(第401回 2月8日 )
日本医療福祉生活協同組合連合会(医療福祉生協連)が発行する医療福祉生協情の情報誌comcomの 2011 年1月号のコラム「社会派 しんさつ室 No.10」に掲載された文章を転載します。一部修正しています。
後期高齢者医療制度の廃止は先延ばしにされてしまいましたが、新たな医療制度が、厚生労働省の「高齢者医療制度改革会議」で検討されています。
議論の詳細は厚生労働省のホームページに公開されていますが、10月25日に開催された第10回会議で、近藤克則委員(日本福祉大学教授)が「窓口負担拡大に反対する」意見を述べています。
70才から74才までの医療費負担は、自民・公明政権時代に2割に引き上げられましたが、後期高齢者医療制度に対する国民の批判を背景にして「当面1割」になっています。今回の議論の中で、法律通り2割に引き上げることが提案されており、それに対する反対意見です。

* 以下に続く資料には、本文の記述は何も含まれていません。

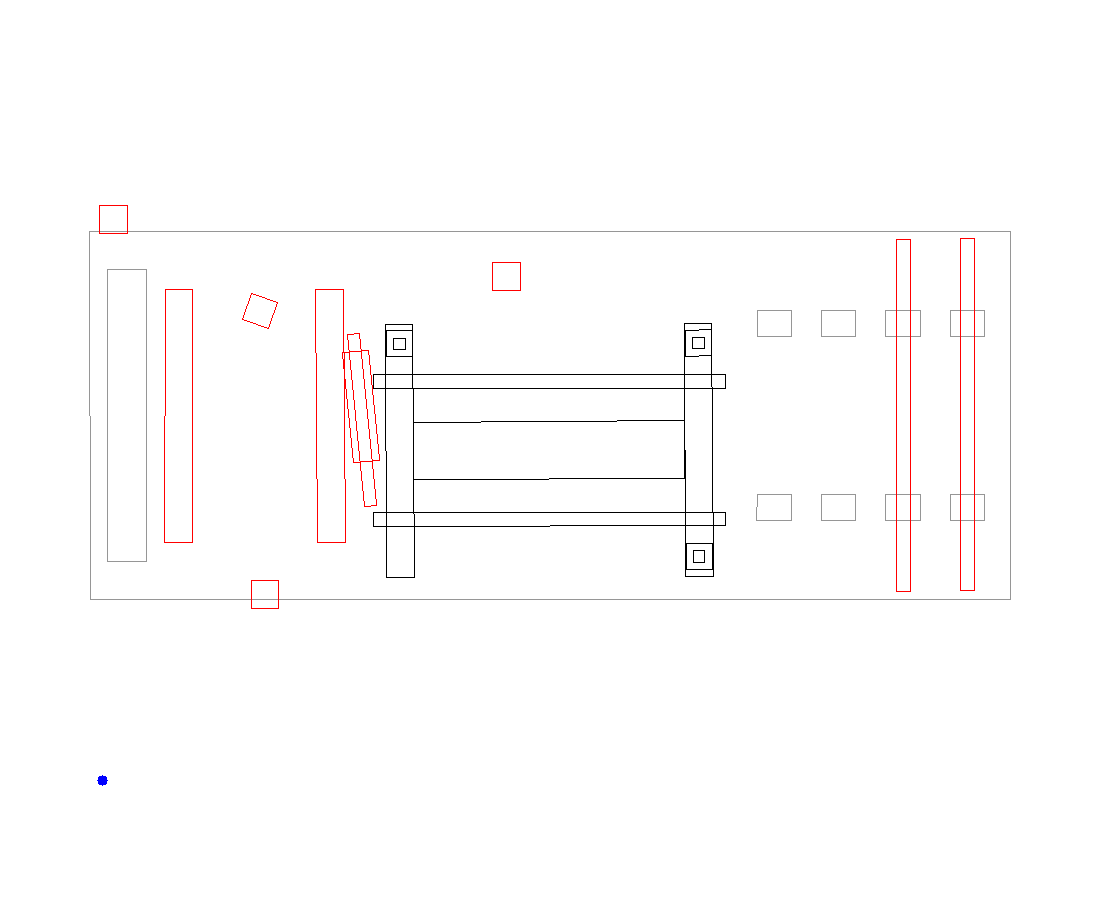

受益者負担について、“受益”という言葉が医療に当てはまるのかと指摘した上で、「支払い能力に応じて出し合うというのが社会保障の原点ではないか」と述べています。そして、医療費の自己負担増の影響についての国際的な研究や近藤委員の調査を根拠にして、必要な医療が減る、インスリンのような重要な薬も費用負担を理由に使わなくなる人が多数発生すると指摘しています。
2012年には、医療報酬と介護報酬の同時改定がおこなわれます。医療・福祉の生協として、地域の実態を政策に反映する活動が重要です。
「いのちの大運動」の中でも、医療費負担増による受診抑制や、経済的な理由で介護サービスが受けられない実態が報告されています。負担増に反対する活動も重要ですが、負担増による問題事例を全国的な規模で集約する活動が医療福祉生協連に求められています。
安心して医療が受けられる制度に変えていくことは、医療生協の患者の権利章典の「受療権」の保障でもあります。
無料低額診療事業、国保44条の一部負担減免制度の拡充など、2011年を社会保障を充実させる年にしていきたいと思います。